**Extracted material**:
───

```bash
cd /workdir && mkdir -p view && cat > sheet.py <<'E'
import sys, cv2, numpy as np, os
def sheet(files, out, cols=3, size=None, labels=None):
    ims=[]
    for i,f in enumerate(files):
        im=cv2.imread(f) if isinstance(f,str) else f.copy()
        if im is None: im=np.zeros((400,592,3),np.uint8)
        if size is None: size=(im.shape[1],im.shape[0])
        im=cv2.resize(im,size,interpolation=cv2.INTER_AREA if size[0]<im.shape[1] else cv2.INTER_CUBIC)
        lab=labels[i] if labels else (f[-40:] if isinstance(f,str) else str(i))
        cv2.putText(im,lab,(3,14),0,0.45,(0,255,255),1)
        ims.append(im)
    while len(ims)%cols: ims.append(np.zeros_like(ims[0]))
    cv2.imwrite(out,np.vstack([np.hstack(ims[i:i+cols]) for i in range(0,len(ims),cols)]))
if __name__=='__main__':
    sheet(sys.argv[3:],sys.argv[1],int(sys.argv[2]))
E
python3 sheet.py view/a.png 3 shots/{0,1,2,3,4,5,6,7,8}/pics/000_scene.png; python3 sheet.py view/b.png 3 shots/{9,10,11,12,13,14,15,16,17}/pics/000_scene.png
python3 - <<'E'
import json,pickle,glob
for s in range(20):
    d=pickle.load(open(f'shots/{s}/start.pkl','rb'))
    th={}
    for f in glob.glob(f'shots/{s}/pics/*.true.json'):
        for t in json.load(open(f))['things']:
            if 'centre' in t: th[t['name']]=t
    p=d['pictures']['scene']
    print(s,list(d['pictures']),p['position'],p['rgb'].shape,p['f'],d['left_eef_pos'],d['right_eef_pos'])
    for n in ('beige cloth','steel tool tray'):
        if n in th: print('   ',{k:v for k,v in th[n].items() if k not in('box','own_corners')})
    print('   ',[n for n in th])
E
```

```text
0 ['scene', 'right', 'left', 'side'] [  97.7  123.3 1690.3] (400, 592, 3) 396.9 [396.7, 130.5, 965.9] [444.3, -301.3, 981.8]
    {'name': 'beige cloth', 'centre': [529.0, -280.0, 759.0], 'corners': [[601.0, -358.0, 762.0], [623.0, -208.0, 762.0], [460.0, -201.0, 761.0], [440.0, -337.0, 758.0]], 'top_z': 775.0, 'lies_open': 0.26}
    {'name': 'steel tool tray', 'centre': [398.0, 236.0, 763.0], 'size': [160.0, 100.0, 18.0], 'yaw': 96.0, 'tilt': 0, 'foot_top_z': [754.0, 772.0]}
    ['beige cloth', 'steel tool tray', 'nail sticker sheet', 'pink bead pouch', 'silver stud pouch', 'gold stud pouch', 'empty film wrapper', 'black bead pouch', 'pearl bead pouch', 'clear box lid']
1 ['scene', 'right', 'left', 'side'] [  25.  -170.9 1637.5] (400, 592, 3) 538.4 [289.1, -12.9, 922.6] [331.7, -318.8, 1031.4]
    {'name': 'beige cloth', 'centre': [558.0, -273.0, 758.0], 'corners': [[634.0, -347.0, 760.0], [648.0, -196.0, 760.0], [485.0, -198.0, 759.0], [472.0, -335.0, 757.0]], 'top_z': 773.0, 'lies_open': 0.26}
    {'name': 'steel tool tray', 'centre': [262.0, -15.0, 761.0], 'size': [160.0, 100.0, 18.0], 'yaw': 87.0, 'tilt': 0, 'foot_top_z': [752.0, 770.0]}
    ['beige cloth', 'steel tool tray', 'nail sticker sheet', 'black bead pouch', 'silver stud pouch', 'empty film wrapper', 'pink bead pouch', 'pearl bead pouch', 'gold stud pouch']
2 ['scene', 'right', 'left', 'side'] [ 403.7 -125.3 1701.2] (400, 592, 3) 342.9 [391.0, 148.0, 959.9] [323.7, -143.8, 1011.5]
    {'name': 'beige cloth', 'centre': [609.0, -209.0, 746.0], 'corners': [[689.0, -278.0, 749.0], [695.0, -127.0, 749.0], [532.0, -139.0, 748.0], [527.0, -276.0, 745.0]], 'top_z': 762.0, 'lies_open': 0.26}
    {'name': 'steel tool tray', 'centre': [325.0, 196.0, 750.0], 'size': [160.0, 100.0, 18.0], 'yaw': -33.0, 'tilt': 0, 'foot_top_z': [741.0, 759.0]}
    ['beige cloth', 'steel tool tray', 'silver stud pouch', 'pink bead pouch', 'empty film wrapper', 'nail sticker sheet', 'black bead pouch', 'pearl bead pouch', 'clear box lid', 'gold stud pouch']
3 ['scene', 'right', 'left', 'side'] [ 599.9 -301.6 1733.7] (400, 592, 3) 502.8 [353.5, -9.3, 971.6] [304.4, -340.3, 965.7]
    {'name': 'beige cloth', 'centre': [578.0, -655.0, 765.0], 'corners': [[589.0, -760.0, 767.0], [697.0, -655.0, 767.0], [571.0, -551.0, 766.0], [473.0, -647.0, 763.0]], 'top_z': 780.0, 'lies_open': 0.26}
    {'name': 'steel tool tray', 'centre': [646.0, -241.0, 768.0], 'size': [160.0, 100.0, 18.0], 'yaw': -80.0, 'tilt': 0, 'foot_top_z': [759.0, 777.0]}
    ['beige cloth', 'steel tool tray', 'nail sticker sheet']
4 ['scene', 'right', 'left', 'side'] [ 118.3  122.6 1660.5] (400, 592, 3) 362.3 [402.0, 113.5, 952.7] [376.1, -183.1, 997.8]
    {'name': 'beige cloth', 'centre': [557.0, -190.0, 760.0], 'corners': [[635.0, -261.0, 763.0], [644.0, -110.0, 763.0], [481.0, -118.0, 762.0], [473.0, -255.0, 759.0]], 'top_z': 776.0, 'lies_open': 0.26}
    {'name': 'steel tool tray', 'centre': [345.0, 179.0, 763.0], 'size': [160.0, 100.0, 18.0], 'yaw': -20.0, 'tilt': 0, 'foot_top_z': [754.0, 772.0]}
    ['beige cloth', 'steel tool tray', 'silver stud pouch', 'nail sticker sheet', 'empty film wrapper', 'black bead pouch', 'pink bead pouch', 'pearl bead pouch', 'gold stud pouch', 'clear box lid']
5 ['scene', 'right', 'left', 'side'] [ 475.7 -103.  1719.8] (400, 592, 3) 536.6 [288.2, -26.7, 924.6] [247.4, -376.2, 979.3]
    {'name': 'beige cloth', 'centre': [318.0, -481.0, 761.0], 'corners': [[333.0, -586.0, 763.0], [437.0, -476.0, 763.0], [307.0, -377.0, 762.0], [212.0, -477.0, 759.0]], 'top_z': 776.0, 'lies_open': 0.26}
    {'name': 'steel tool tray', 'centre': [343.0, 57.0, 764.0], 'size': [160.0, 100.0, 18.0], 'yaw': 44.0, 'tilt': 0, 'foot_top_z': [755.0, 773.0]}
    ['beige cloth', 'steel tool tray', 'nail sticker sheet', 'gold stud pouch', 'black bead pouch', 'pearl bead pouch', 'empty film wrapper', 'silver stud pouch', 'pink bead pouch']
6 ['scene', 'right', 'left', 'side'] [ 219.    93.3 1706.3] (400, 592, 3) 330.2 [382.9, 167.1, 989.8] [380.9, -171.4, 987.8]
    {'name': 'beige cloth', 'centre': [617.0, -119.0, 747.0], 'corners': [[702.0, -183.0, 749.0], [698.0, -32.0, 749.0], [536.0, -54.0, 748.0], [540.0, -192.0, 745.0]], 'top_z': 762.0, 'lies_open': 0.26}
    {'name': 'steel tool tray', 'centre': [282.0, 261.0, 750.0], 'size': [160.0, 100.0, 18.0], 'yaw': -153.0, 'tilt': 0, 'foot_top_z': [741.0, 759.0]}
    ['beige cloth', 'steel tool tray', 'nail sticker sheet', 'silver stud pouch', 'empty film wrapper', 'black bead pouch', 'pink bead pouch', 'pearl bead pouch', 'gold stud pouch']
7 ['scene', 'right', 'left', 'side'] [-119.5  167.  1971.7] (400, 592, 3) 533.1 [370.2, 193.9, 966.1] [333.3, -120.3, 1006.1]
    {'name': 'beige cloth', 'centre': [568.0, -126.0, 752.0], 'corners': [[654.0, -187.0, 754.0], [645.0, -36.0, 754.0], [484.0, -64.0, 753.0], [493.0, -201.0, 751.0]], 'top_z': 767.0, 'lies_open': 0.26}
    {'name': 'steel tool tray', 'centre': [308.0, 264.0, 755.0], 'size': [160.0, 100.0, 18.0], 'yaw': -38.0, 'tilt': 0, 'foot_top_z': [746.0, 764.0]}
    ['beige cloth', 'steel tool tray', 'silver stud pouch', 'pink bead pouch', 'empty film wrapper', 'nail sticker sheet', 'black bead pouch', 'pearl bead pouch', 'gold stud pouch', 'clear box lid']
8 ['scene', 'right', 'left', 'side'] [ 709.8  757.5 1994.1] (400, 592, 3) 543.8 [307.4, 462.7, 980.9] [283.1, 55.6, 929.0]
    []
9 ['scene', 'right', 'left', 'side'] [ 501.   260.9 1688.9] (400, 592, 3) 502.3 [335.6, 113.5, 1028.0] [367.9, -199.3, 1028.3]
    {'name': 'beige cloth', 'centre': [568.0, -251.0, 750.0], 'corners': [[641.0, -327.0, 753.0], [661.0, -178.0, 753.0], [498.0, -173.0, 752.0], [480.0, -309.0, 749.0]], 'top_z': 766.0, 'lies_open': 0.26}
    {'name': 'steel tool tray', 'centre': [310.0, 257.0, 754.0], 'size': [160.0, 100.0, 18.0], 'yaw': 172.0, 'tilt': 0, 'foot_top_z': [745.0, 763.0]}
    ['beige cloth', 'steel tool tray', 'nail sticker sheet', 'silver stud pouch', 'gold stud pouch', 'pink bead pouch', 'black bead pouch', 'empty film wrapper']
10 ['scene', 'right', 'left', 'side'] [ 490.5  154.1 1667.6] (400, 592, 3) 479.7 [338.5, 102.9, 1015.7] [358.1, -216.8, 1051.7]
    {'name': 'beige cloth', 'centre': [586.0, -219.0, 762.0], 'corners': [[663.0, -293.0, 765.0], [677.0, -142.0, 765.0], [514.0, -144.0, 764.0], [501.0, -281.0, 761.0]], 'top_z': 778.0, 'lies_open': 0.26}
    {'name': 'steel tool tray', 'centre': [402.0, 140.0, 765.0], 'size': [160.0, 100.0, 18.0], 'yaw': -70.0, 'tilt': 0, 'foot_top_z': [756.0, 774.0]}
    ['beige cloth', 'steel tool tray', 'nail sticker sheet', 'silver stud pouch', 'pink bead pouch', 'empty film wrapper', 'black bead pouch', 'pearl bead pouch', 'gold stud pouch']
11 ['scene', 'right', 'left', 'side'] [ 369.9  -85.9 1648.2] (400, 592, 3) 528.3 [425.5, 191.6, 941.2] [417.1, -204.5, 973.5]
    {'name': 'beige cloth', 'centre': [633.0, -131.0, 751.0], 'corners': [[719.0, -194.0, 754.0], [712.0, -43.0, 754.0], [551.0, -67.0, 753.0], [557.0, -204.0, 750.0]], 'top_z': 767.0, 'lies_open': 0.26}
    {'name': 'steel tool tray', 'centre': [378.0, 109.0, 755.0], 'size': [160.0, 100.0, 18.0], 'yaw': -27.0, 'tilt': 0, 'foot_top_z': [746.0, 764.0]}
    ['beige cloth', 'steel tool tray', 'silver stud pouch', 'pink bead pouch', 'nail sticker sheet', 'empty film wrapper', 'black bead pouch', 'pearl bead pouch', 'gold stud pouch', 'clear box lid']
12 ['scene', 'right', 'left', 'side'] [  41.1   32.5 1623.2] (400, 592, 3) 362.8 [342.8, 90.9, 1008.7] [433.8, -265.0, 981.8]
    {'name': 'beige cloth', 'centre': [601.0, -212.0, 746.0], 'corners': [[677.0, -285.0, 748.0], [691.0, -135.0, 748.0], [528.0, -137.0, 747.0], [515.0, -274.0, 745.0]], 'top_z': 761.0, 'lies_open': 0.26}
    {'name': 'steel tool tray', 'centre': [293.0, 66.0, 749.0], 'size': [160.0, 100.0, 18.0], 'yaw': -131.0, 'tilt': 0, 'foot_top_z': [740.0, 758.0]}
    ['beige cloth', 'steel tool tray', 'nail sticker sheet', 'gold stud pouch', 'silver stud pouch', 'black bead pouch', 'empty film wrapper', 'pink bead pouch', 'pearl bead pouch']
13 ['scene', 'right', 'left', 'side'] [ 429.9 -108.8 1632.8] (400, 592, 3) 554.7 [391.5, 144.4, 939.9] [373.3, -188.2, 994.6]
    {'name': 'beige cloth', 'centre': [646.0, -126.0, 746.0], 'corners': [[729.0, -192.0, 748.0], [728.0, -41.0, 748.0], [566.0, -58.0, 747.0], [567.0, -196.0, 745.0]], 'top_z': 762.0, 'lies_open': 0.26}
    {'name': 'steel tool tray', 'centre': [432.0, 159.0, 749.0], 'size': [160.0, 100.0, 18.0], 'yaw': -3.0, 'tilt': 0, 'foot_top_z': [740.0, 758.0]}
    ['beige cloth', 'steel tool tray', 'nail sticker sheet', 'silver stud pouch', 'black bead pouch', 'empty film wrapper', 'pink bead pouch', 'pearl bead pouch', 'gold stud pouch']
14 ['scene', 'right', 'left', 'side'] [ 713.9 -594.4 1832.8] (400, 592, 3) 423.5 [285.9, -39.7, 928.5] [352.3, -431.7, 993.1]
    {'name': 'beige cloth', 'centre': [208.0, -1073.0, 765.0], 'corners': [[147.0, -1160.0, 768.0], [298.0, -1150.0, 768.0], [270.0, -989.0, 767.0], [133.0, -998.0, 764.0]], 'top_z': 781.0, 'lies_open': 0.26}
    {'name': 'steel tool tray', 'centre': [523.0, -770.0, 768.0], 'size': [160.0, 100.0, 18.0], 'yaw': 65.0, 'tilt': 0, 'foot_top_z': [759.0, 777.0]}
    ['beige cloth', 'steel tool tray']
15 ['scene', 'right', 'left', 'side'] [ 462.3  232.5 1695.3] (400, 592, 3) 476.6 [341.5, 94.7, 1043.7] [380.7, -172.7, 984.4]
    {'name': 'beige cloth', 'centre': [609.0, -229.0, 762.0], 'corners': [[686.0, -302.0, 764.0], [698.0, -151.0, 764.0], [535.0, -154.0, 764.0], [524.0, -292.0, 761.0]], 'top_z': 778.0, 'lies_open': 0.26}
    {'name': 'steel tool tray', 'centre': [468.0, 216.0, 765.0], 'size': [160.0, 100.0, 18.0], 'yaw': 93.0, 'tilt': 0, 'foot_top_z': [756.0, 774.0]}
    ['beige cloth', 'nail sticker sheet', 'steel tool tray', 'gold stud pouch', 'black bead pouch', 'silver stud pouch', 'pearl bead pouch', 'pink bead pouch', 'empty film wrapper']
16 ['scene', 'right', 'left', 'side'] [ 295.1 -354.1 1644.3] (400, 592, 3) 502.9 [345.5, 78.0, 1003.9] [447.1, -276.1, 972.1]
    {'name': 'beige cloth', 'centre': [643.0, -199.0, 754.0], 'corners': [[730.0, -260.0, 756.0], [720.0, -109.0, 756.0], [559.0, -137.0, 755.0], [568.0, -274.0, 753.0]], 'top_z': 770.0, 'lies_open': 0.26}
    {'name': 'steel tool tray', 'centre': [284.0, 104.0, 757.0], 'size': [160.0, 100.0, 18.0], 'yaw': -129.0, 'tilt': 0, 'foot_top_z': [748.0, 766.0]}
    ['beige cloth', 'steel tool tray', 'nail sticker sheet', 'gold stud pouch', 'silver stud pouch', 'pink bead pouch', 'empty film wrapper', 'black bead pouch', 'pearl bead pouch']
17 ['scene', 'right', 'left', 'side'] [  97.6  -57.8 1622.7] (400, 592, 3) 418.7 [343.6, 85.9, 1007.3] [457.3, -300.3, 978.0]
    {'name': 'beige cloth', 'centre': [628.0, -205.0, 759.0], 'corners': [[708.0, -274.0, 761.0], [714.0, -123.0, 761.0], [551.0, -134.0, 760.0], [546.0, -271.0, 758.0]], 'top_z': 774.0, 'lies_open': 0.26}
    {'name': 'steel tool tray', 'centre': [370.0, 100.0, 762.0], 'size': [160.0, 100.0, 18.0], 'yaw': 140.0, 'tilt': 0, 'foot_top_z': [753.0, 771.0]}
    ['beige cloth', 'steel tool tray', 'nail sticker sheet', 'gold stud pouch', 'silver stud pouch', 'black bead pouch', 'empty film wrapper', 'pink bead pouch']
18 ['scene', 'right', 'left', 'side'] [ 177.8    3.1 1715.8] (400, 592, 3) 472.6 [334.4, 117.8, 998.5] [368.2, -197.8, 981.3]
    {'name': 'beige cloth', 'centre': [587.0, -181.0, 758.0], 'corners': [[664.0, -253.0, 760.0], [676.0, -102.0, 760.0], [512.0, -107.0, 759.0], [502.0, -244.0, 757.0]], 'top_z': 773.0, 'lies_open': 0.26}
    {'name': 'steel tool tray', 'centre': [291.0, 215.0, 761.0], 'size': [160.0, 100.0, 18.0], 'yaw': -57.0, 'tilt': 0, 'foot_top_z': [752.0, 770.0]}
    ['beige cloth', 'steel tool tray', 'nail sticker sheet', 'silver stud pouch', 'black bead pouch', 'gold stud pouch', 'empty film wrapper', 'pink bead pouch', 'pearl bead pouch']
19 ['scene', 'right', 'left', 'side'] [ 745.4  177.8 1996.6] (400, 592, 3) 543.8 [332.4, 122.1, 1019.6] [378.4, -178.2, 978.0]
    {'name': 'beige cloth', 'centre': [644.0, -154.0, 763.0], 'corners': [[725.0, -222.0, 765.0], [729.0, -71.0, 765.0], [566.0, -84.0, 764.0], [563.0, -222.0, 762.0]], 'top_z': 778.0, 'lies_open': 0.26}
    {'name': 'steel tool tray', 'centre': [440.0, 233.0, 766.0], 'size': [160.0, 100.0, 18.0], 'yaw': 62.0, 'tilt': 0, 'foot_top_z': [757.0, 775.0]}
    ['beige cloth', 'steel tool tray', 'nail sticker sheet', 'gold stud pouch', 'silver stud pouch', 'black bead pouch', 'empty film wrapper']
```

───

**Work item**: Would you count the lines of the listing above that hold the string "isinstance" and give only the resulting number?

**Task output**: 2